Best way to compute $A^{-1}$ when the Cholesky decomposition $A=LL^T$ is known

Question

Suppose $\mathbf{A}$ is symmetric positive definite, and that I have available the Cholesky decomposition of $\mathbf{A}=\mathbf{L}_A\mathbf{L}_A^T$. I want to know $\mathbf{A}^{-1}$. Which of the two methods below are best (fastest, robust, or any other quality indicators)?

1. Compute $\mathbf{L}_A^{-1}$ and then $\mathbf{A}^{-1}=\mathbf{L}_A^{-T}\mathbf{L}_A^{-1}$. EDIT: Here, I re-use $\mathbf{L}_A$ from a previous step in my calculations, so assume no computational cost of obtaining $\mathbf{L}_A$.
2. Compute $\mathbf{A}^{-1}$ directly. E.g. MATLAB applies first the LU decomposition and then uses the results to form a linear system whose solution is $\mathbf{A}^{-1}$ https://se.mathworks.com/help/matlab/ref/inv.html#d123e769694.

Answer 1

Method (1). An efficient method of inverting a lower triangular matrix ($L$, in this case) requires $ < n^3/2 + n^2/2 $ operations.^[1] Computing the product $L^{-T}L^{-1}$ requires $2n^3/3+n/3$ operations using an efficient method for multiplying triangular matrices.^[2]

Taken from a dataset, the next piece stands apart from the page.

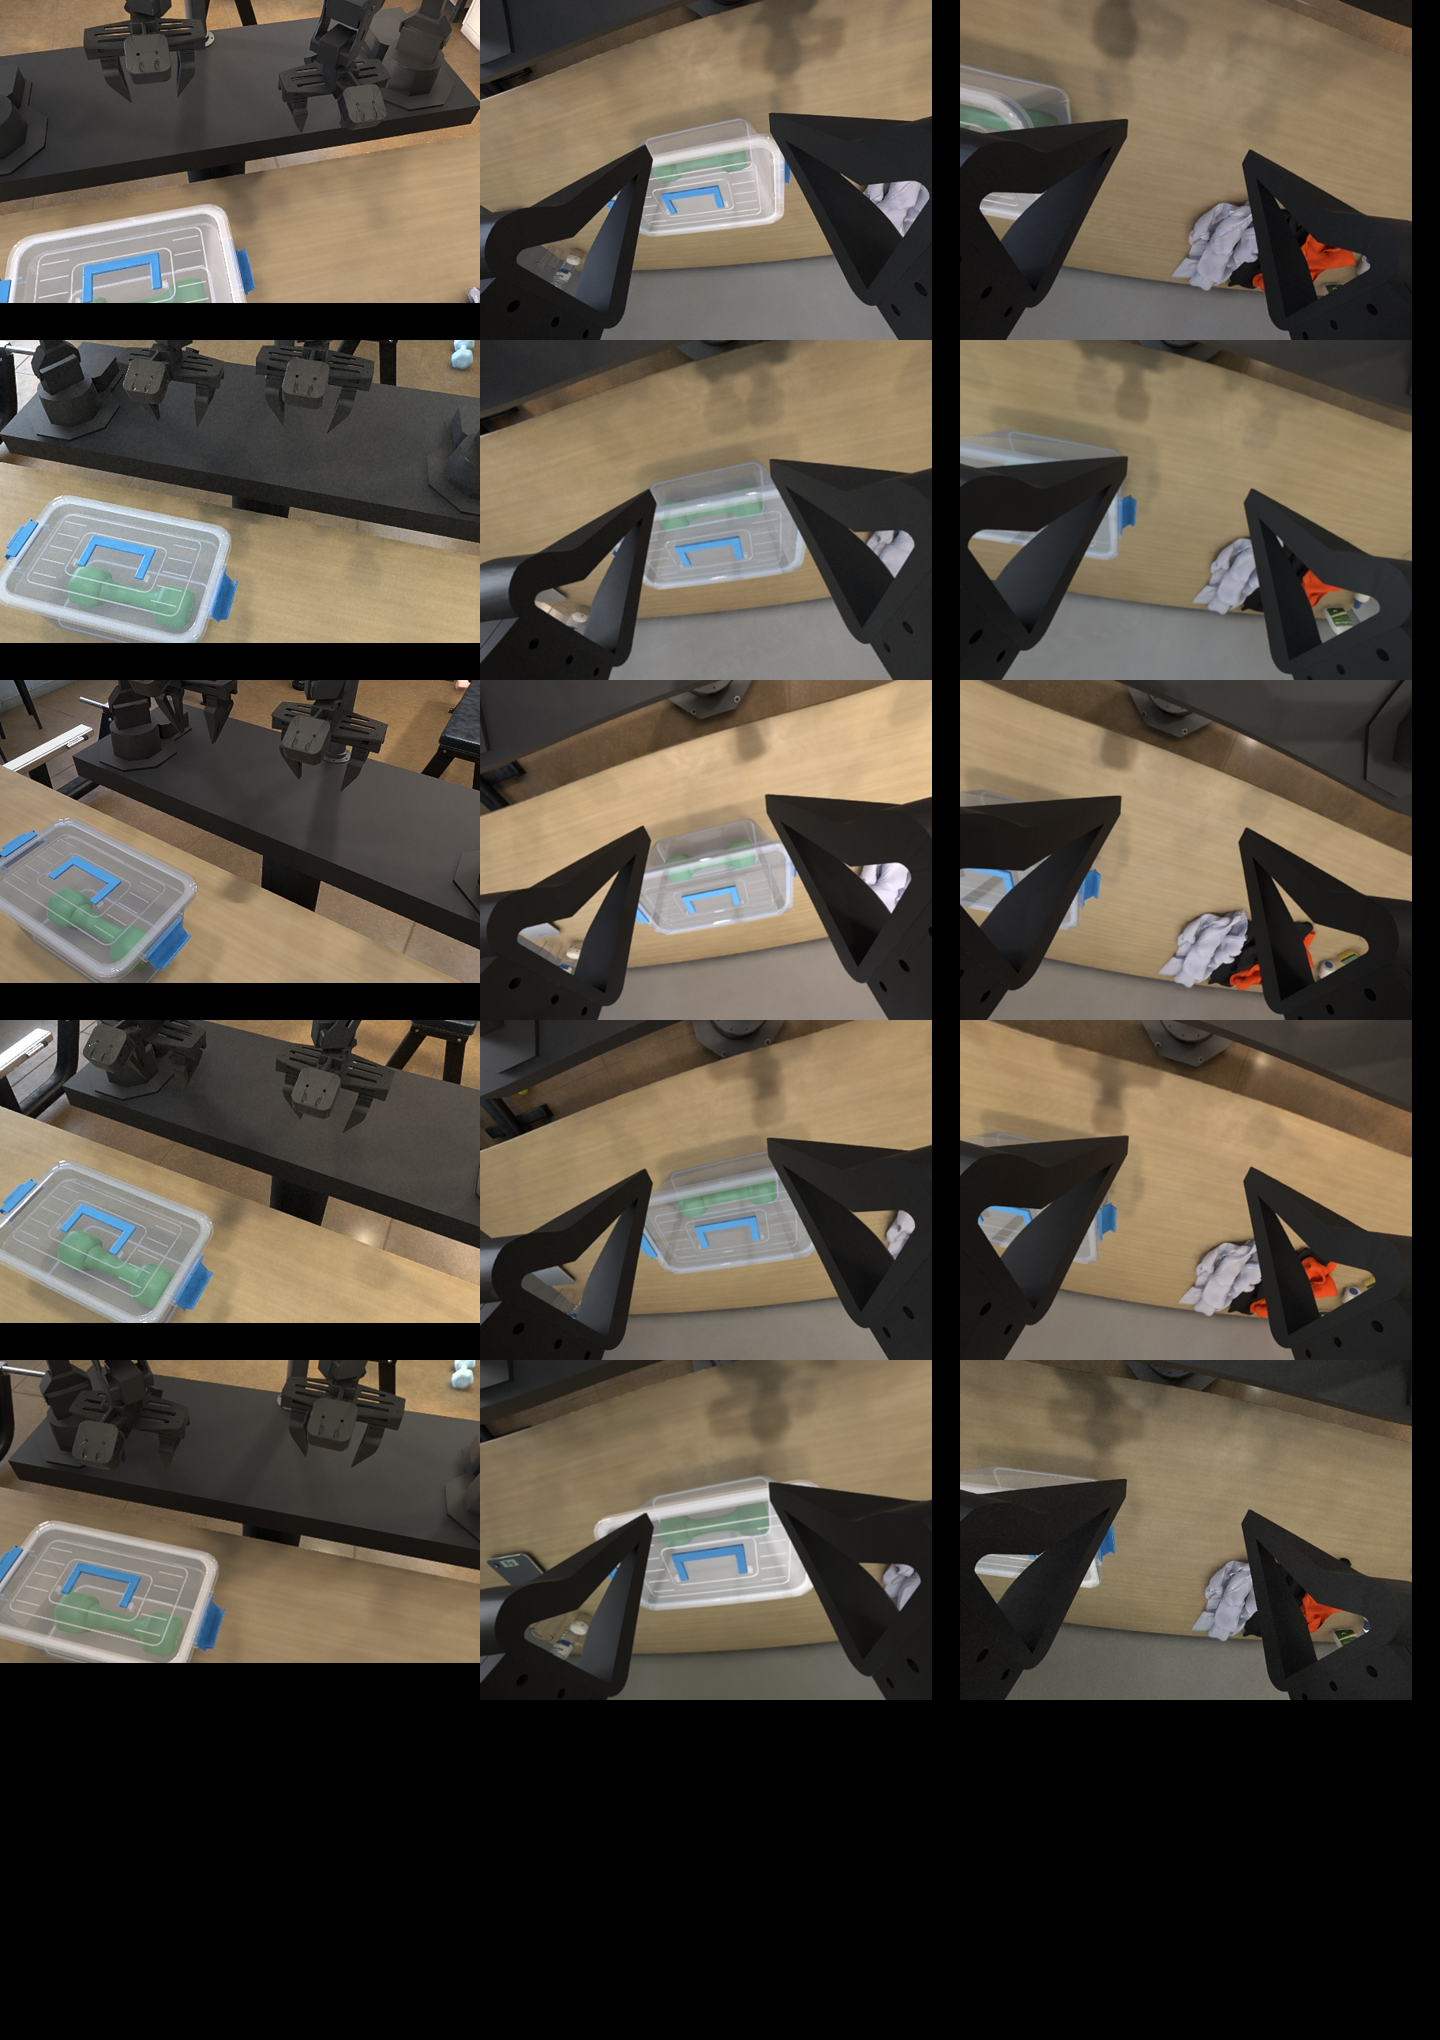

Method (2). Since you already have Cholesky factors, you should not perform LU decomposition in order to compute $A^{-1}$; because doing so, would effectively mean that you are deriving Cholesky factors again! This only incurs unnecessary cost. In this case, you can solve two triangular systems (each would cost $n^3/2 +n^2/2$ arithmetic operations) using the well-known method:

$$\text{Data: } L, L^T. \text{ Output: }X=A^{-1}$$ \begin{align*} AX &= I \\ L(L^TX) &= I \end{align*} \begin{equation} \left\{ \begin{array}{@{}ll@{}} i)\ LY=I & \rightarrow Y\ ✔ \\ ii)\ L^{T}X = Y & \rightarrow X=A^{-1}\ ✔ \end{array}\right. \end{equation}

Summing the operations count, you'll find that the second method requires less computation if properly implemented. If you are using MATLAB built-in functions, I believe the following command would be fastest way to compute $A^{-1}$:

X = L' \ (L \ eye(n));

As a final note, I would like to give a quote from Meyer^[3] discussing the same problem:

A tempting alternate solution might be to use the fact $A^{-1} = (LU)^{−1} = U^{−1}L^{−1}$. But computing $U^{−1}$ and $L^{−1}$ explicitly and then multiplying the results is not as computationally efficient as the method just described.

EDIT:

Below, is a naïve performance comparison of the two methods in MATLAB for randomly generated s.p.d matrices. As you can see, on average, you will get slightly faster results with method (2).

^{[1] _{Stewart, Gilbert W. Matrix algorithms: volume 1: basic decompositions. Society for Industrial and Applied Mathematics, 1998, chapter 2, section 2, algorithm 2.3.}}

^{[2] _{Lyche, Tom. Numerical linear algebra and matrix factorizations. Vol. 22. Springer Nature, 2020..}}

^{[3] _{Meyer, Carl D. Matrix analysis and applied linear algebra. Vol. 71. Siam, 2000.}}

Answer 2

From the book of Nick Higham on "Functions of Matrices Theory and Computation", we can find the theoretical number of flops for both LU and Cholesky factorization where $n$ is the A matrix size $n \times n$.

In general, Cholesky $\mathcal{O}(n^3/3)$ is twice as fast as LU decomposition $\mathcal{O}(2n^3/3)$ but depending on your matrix, LU can be made faster in the order magnitude of $\mathcal{O}(n^2)$.